Lianna mencatat deskripsi yang diberikan Bu Rowena, dan semakin banyak kata kunci menumpuk dalam lingkaran rahasia Mei. Gadis ini tahu segalanya selain dirinya, dan gadis ini sepertinya 'ada' sejak masa yang 'lampau', walau tidak dapat diperkirakan sejauh apa masanya. Informasi di masa 'sekarang' tampak masih relevan baginya, terkecuali mengenai 'Pulau Melayang' secara garis besar.

"Sesungguhnya kalau begini, saya akan meminta Mei untuk menjadi tanggung jawab sepenuhnya Perusahaan Lysander demi keamanan," Rowena menatap tiga pasang mata itu. "Kalian tidak perlu lagi berurusan dengan perlindungan gadis ini, semuanya akan menjadi tanggung jawab perusahaan dan kami akan terus memperbaharui informasi ketika ada."

"Tapi, Bu Sekre," Natalia menyela. "Apa kami bisa percaya di internal perusahaan ada yang tidak sependapat? Apalagi mereka bisa menganggap Mei adalah benda yang patut diteliti."

Rowena berpikir sejenak. Implikasi soal 'benda' sangat beragam. Tidak ada yang menjamin Mei nantinya tidak akan sekedar 'dipreteli' ketika sudah jatuh di tangan para teknisi, walau itu dalam lingkup Perusahaan Lysander sekalipun.

"Kalau peneliti sudah melihat dia, rasanya tidak butuh sehari untuk beritanya sampai ke perusahaan lain, Bu—bukan maksud saya tidak percaya privasi, tapi ibu juga tahu sendiri." cibir Rosen.

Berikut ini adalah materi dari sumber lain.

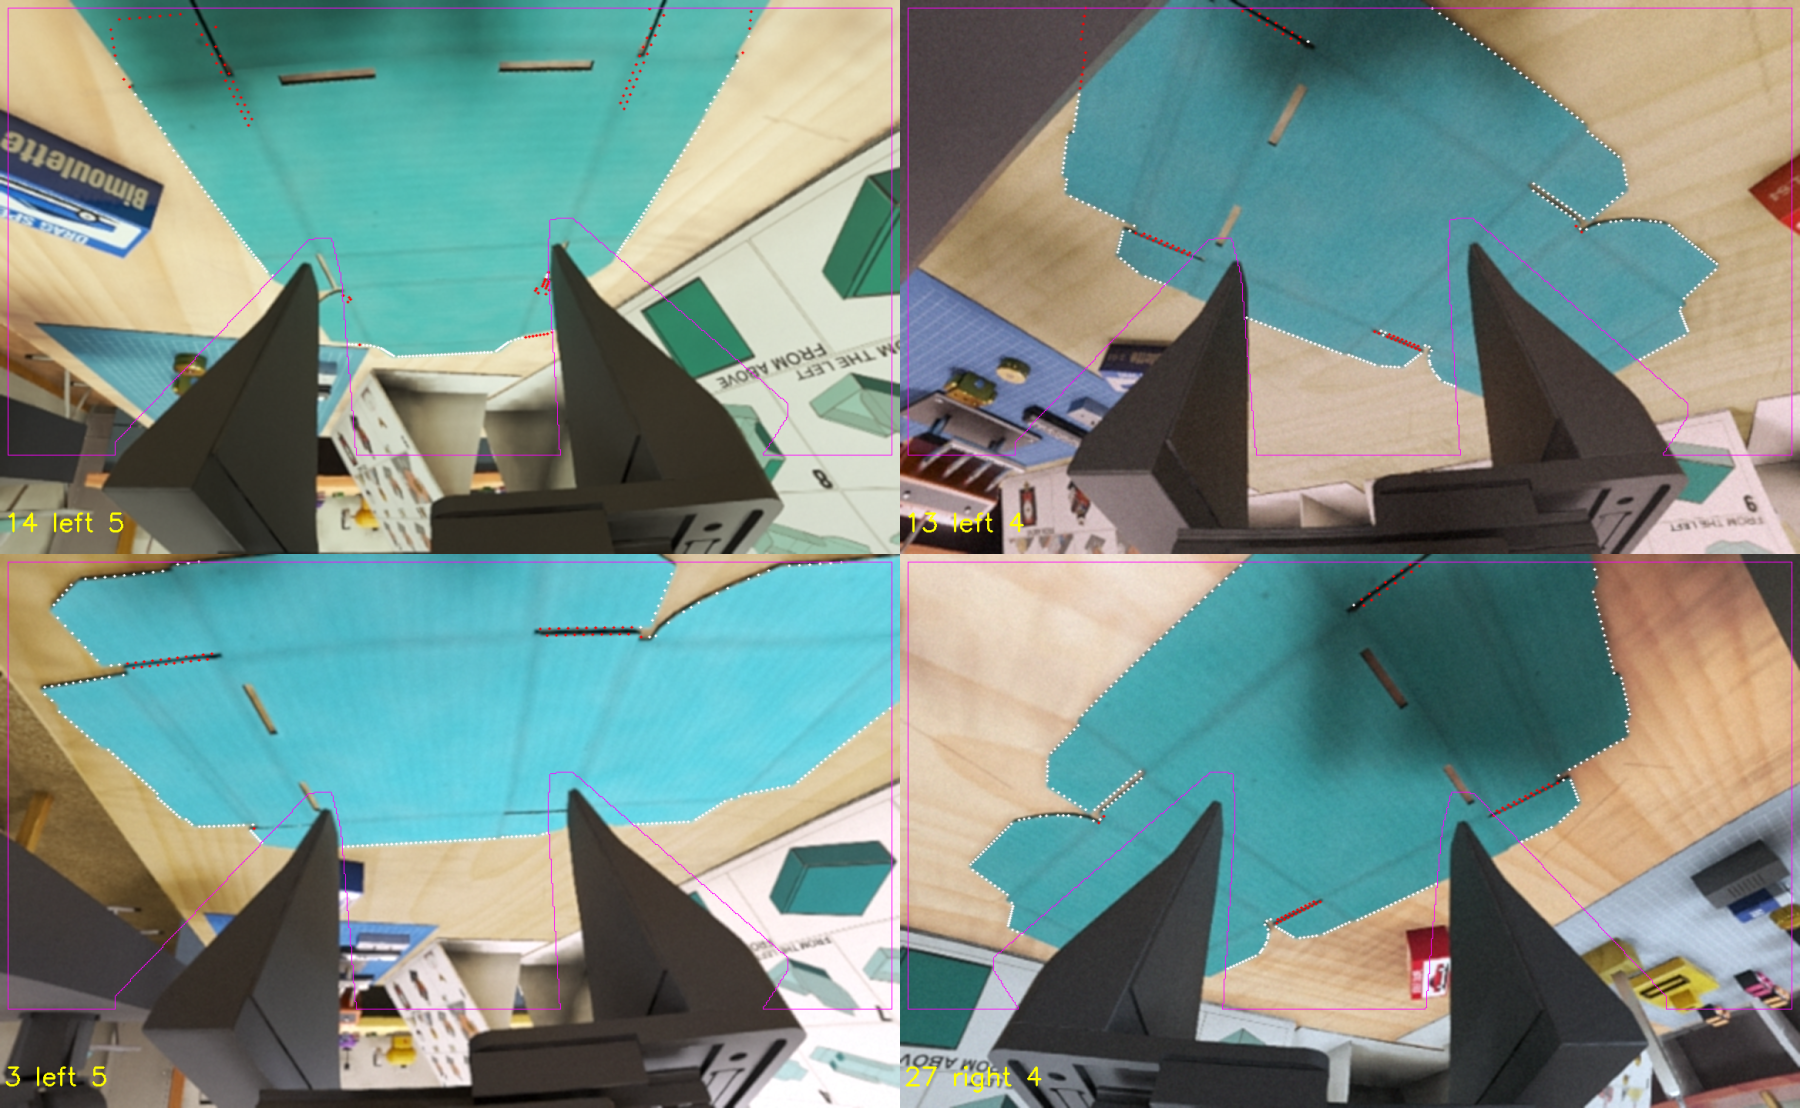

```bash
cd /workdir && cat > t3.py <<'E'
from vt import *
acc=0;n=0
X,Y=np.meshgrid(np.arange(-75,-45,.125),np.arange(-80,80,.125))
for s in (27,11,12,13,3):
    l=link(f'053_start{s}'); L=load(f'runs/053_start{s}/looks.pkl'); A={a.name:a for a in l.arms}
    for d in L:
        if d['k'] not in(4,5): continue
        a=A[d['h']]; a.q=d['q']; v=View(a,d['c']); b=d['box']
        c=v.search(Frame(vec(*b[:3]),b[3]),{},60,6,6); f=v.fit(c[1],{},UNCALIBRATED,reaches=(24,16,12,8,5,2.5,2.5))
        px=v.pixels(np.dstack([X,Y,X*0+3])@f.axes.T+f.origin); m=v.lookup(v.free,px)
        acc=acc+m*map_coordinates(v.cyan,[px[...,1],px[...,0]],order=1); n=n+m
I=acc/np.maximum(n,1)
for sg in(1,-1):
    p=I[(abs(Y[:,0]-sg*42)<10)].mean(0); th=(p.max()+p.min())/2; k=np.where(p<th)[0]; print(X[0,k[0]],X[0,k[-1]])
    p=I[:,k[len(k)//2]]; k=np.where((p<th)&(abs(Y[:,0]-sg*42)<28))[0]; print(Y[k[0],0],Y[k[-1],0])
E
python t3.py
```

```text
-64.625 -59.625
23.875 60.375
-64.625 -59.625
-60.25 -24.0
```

"Saya rasa Natalia benar, Bu Sekre," Lianna angkat bicara. "Ini bukan sekedar tentang penemuan sesuatu yang asing atau tidak."

Mei, yang dihadapkan kalau ia memang dianggap 'benda', hanya berekspresi datar menanggapi pembicaraan itu. Lianna yang menganggap ide Bu Rowena cukup logis merasa sukar untuk berargumen, tapi untuk apa menyerahkan Mei sepenuhnya pada Perusahaan Lysander atau Kaldera secara khusus bila pada akhirnya usaha mereka akan sia-sia? Apa bedanya mereka dengan pihak-pihak yang berada di zona abu-abu dan mempermainkan makhluk atas nama teknologi?

"Kurasa kalian masih belum bisa setuju kalau kami tidak menjamin haknya, benar?" Rowena bersedekap. "Baiklah, untuk sementara, saya akan biarkan kalian menjaga Mei, tapi dengan satu syarat."

Mereka bertiga tertegun, Bu Rowena lalu mengganti layar antarmuka ke data-data lain. Ada tangkapan layar terkini hangar utama Perusahaan Lysander yang ada di bandara, lalu ada juga gambaran rute penerbangan.

"Esok atau lusa, Bos Besar akan kembali ke Kaldera," ucap Bu Sekre. "Kalian akan bertugas sebagai pemandu bagi tamu-tamu kita dari Angia."